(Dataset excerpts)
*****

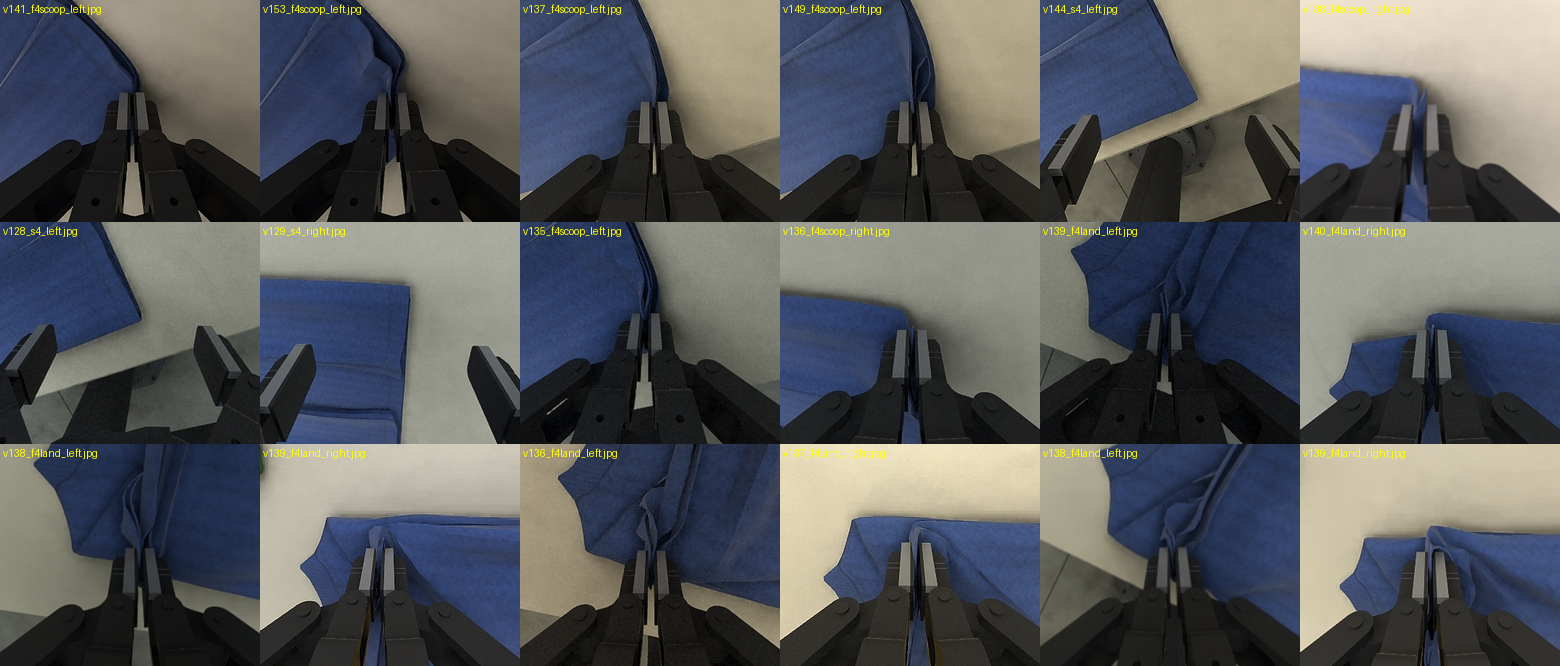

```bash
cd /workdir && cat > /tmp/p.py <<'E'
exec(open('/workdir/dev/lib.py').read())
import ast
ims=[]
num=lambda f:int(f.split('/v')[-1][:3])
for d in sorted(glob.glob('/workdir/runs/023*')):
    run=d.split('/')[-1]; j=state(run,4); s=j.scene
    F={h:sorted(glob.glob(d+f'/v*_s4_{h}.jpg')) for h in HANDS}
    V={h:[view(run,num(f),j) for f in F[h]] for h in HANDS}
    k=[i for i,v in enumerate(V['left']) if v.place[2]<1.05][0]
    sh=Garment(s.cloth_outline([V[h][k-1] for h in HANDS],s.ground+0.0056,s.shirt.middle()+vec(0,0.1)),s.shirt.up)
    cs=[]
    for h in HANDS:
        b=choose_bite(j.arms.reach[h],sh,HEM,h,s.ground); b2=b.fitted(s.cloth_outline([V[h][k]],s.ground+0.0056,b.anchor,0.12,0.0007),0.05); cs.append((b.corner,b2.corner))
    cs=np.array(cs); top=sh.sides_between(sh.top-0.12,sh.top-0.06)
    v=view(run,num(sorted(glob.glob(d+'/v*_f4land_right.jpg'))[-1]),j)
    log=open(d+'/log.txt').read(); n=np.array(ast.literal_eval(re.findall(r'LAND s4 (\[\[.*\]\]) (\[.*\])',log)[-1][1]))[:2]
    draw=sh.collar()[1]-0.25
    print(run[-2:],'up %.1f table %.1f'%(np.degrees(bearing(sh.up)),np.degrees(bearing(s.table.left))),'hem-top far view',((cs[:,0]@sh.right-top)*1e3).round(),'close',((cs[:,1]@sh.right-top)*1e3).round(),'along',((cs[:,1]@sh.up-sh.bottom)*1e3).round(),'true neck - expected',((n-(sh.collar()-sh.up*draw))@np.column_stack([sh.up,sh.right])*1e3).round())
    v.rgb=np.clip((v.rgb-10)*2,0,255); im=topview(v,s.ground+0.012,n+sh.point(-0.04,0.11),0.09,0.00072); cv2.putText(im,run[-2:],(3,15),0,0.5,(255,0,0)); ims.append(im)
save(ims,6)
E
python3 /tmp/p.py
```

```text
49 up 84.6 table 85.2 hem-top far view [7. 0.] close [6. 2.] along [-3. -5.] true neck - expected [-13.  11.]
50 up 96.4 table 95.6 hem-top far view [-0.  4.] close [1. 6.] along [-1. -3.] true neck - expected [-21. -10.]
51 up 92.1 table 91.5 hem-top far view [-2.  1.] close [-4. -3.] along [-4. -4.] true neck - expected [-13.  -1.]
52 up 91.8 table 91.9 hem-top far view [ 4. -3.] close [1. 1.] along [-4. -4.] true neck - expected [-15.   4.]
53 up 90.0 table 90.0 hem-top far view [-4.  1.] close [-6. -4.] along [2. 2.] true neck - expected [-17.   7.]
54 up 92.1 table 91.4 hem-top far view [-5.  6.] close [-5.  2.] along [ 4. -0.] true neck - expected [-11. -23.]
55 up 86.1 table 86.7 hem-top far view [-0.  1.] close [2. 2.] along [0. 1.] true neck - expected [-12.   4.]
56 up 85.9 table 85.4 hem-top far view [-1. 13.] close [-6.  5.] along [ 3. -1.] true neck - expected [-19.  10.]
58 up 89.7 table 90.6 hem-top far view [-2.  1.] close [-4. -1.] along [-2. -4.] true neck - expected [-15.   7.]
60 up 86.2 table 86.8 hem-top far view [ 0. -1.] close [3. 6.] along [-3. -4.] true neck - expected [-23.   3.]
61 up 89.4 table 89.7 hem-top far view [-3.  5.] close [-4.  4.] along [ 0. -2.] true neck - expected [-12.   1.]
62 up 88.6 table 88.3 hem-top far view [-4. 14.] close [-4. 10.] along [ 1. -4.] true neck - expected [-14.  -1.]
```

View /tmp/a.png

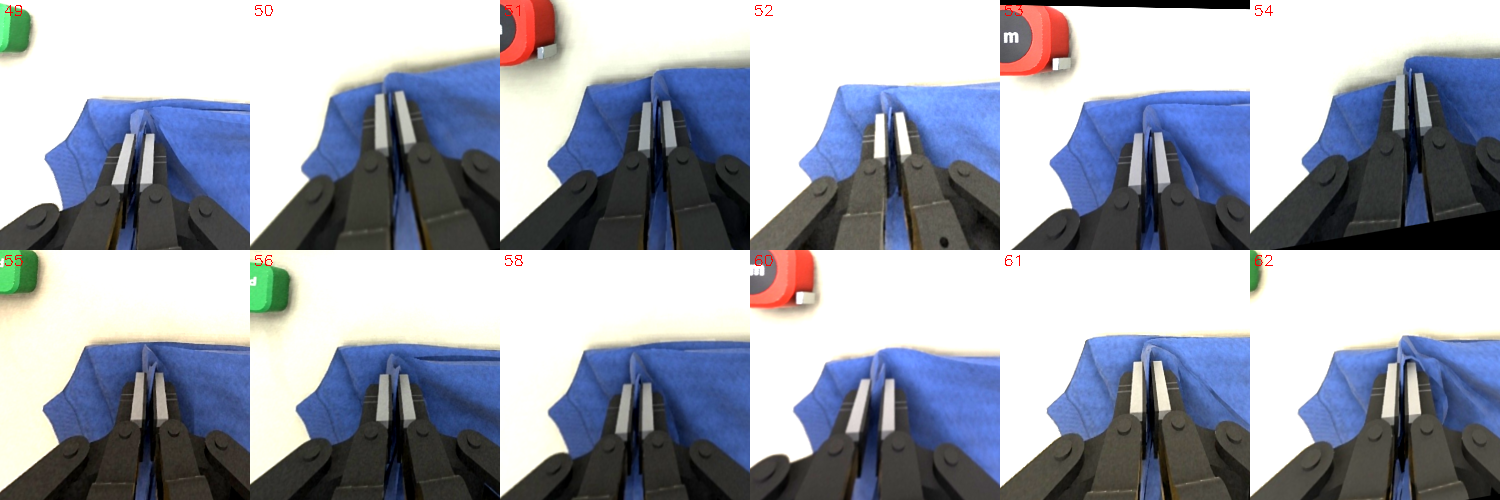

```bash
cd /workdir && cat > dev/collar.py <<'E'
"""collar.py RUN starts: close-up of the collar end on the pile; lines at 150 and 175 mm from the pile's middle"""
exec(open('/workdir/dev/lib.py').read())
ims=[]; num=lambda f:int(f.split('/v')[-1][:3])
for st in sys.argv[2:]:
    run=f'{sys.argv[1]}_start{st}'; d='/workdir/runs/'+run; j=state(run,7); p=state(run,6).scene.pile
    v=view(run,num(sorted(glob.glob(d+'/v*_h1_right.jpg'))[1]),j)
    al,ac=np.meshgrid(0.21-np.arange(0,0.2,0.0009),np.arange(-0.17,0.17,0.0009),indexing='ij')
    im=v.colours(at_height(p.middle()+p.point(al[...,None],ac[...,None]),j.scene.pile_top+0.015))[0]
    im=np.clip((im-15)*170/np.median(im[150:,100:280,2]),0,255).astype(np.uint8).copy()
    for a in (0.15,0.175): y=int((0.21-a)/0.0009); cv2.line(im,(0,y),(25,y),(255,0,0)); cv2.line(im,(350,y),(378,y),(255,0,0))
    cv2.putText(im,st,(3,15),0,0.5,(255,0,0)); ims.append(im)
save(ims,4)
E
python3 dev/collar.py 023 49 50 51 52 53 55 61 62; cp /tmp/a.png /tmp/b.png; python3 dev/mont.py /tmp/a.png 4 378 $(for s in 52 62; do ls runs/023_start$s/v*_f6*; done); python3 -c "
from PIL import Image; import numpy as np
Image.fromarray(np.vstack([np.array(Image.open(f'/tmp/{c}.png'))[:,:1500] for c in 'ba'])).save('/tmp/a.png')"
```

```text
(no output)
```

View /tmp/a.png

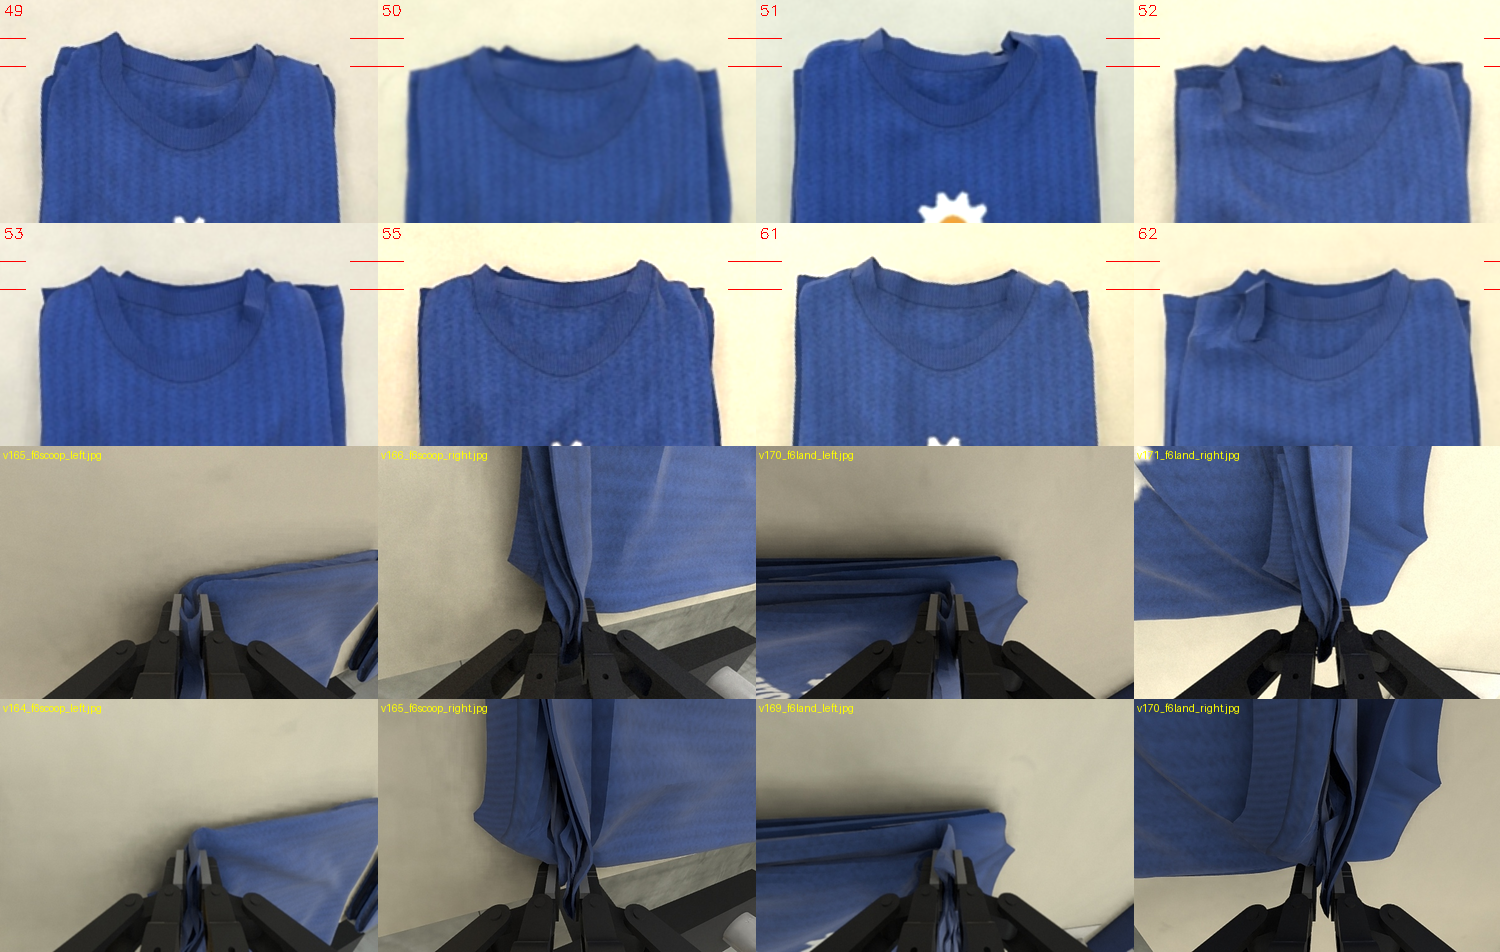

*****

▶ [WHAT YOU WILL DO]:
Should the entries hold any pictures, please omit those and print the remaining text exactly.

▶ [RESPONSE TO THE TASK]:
```bash
cd /workdir && cat > /tmp/p.py <<'E'
exec(open('/workdir/dev/lib.py').read())
import ast
ims=[]
num=lambda f:int(f.split('/v')[-1][:3])
for d in sorted(glob.glob('/workdir/runs/023*')):
    run=d.split('/')[-1]; j=state(run,4); s=j.scene
    F={h:sorted(glob.glob(d+f'/v*_s4_{h}.jpg')) for h in HANDS}
    V={h:[view(run,num(f),j) for f in F[h]] for h in HANDS}
    k=[i for i,v in enumerate(V['left']) if v.place[2]<1.05][0]
    sh=Garment(s.cloth_outline([V[h][k-1] for h in HANDS],s.ground+0.0056,s.shirt.middle()+vec(0,0.1)),s.shirt.up)
    cs=[]
    for h in HANDS:
        b=choose_bite(j.arms.reach[h],sh,HEM,h,s.ground); b2=b.fitted(s.cloth_outline([V[h][k]],s.ground+0.0056,b.anchor,0.12,0.0007),0.05); cs.append((b.corner,b2.corner))
    cs=np.array(cs); top=sh.sides_between(sh.top-0.12,sh.top-0.06)
    v=view(run,num(sorted(glob.glob(d+'/v*_f4land_right.jpg'))[-1]),j)
    log=open(d+'/log.txt').read(); n=np.array(ast.literal_eval(re.findall(r'LAND s4 (\[\[.*\]\]) (\[.*\])',log)[-1][1]))[:2]
    draw=sh.collar()[1]-0.25
    print(run[-2:],'up %.1f table %.1f'%(np.degrees(bearing(sh.up)),np.degrees(bearing(s.table.left))),'hem-top far view',((cs[:,0]@sh.right-top)*1e3).round(),'close',((cs[:,1]@sh.right-top)*1e3).round(),'along',((cs[:,1]@sh.up-sh.bottom)*1e3).round(),'true neck - expected',((n-(sh.collar()-sh.up*draw))@np.column_stack([sh.up,sh.right])*1e3).round())
    v.rgb=np.clip((v.rgb-10)*2,0,255); im=topview(v,s.ground+0.012,n+sh.point(-0.04,0.11),0.09,0.00072); cv2.putText(im,run[-2:],(3,15),0,0.5,(255,0,0)); ims.append(im)
save(ims,6)
E
python3 /tmp/p.py
```

```text
49 up 84.6 table 85.2 hem-top far view [7. 0.] close [6. 2.] along [-3. -5.] true neck - expected [-13.  11.]
50 up 96.4 table 95.6 hem-top far view [-0.  4.] close [1. 6.] along [-1. -3.] true neck - expected [-21. -10.]
51 up 92.1 table 91.5 hem-top far view [-2.  1.] close [-4. -3.] along [-4. -4.] true neck - expected [-13.  -1.]
52 up 91.8 table 91.9 hem-top far view [ 4. -3.] close [1. 1.] along [-4. -4.] true neck - expected [-15.   4.]
53 up 90.0 table 90.0 hem-top far view [-4.  1.] close [-6. -4.] along [2. 2.] true neck - expected [-17.   7.]
54 up 92.1 table 91.4 hem-top far view [-5.  6.] close [-5.  2.] along [ 4. -0.] true neck - expected [-11. -23.]
55 up 86.1 table 86.7 hem-top far view [-0.  1.] close [2. 2.] along [0. 1.] true neck - expected [-12.   4.]
56 up 85.9 table 85.4 hem-top far view [-1. 13.] close [-6.  5.] along [ 3. -1.] true neck - expected [-19.  10.]
58 up 89.7 table 90.6 hem-top far view [-2.  1.] close [-4. -1.] along [-2. -4.] true neck - expected [-15.   7.]
60 up 86.2 table 86.8 hem-top far view [ 0. -1.] close [3. 6.] along [-3. -4.] true neck - expected [-23.   3.]
61 up 89.4 table 89.7 hem-top far view [-3.  5.] close [-4.  4.] along [ 0. -2.] true neck - expected [-12.   1.]
62 up 88.6 table 88.3 hem-top far view [-4. 14.] close [-4. 10.] along [ 1. -4.] true neck - expected [-14.  -1.]
```

View /tmp/a.png


```bash
cd /workdir && cat > dev/collar.py <<'E'
"""collar.py RUN starts: close-up of the collar end on the pile; lines at 150 and 175 mm from the pile's middle"""
exec(open('/workdir/dev/lib.py').read())
ims=[]; num=lambda f:int(f.split('/v')[-1][:3])
for st in sys.argv[2:]:
    run=f'{sys.argv[1]}_start{st}'; d='/workdir/runs/'+run; j=state(run,7); p=state(run,6).scene.pile
    v=view(run,num(sorted(glob.glob(d+'/v*_h1_right.jpg'))[1]),j)
    al,ac=np.meshgrid(0.21-np.arange(0,0.2,0.0009),np.arange(-0.17,0.17,0.0009),indexing='ij')
    im=v.colours(at_height(p.middle()+p.point(al[...,None],ac[...,None]),j.scene.pile_top+0.015))[0]
    im=np.clip((im-15)*170/np.median(im[150:,100:280,2]),0,255).astype(np.uint8).copy()
    for a in (0.15,0.175): y=int((0.21-a)/0.0009); cv2.line(im,(0,y),(25,y),(255,0,0)); cv2.line(im,(350,y),(378,y),(255,0,0))
    cv2.putText(im,st,(3,15),0,0.5,(255,0,0)); ims.append(im)
save(ims,4)
E
python3 dev/collar.py 023 49 50 51 52 53 55 61 62; cp /tmp/a.png /tmp/b.png; python3 dev/mont.py /tmp/a.png 4 378 $(for s in 52 62; do ls runs/023_start$s/v*_f6*; done); python3 -c "
from PIL import Image; import numpy as np
Image.fromarray(np.vstack([np.array(Image.open(f'/tmp/{c}.png'))[:,:1500] for c in 'ba'])).save('/tmp/a.png')"
```

```text
(no output)
```

View /tmp/a.png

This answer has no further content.